Shares of Levi Strauss & Co. plunged almost 9% in Thursday’s pre-market trading session after the jeans giant’s first-quarter guidance fell short of analysts’ expectations.
Levi Strauss (LEVI) expects first-quarter adjusted earnings per share to be in the range of $0.20 to $0.24, lagging the Street consensus of $0.33 cents per share. Sales in 1Q of 2021 are forecasted to be down by high-teens in constant currency terms year-on-year. Analysts had projected a decline of 11.9%.

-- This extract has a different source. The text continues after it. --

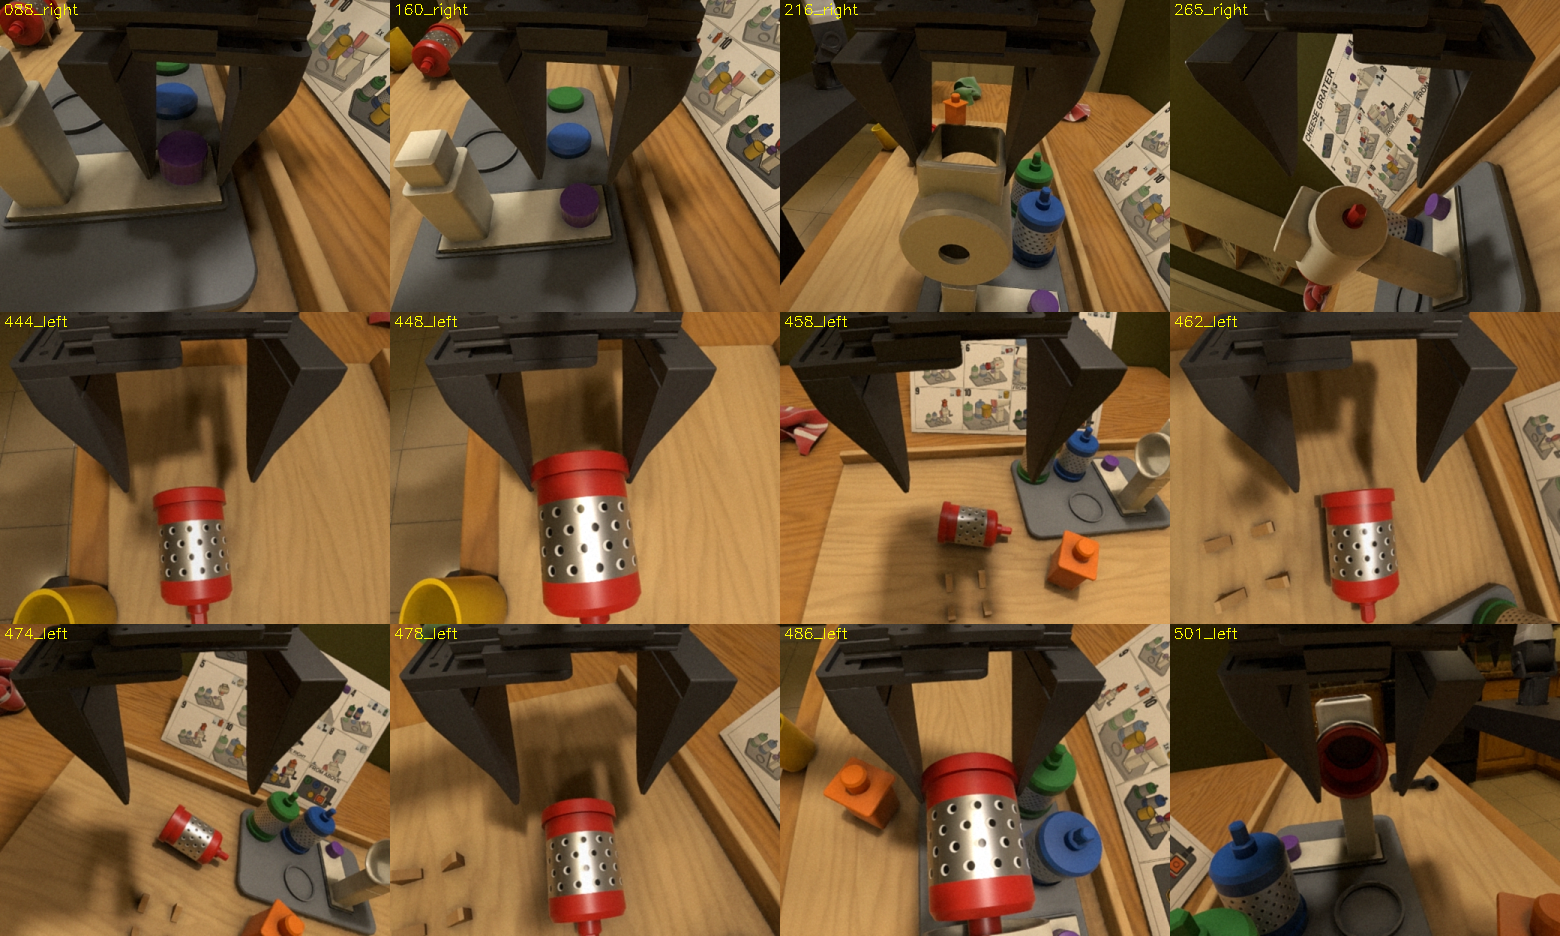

The jeans retailer stated that net revenues, earnings and cash flows, will continue to be significantly adversely impacted for at least the first half of 2021 due to the resurgence in COVID-19 cases. The company cautioned about the possibility of additional pandemic-led inventory and other charges in the offing.
Levi Strauss reported that 17% of its stores globally were temporarily shut down due to the rise in coronavirus cases, which also led to closures of 40% of its full store footprint in Europe. As a result of the store closures, the company expects its EPS in 1Q to be lower by $0.10 to $0.12.
In the fourth quarter of 2020, the company’s sales dropped about 12% to $1.39 billion, but topped analysts’ estimates of $1.34 billion. Levi Strauss posted adjusted EPS of $0.20 during the quarter, exceeding the consensus estimates of $0.15. Additionally, the company also reinstated its quarterly dividend at 4 cents per share.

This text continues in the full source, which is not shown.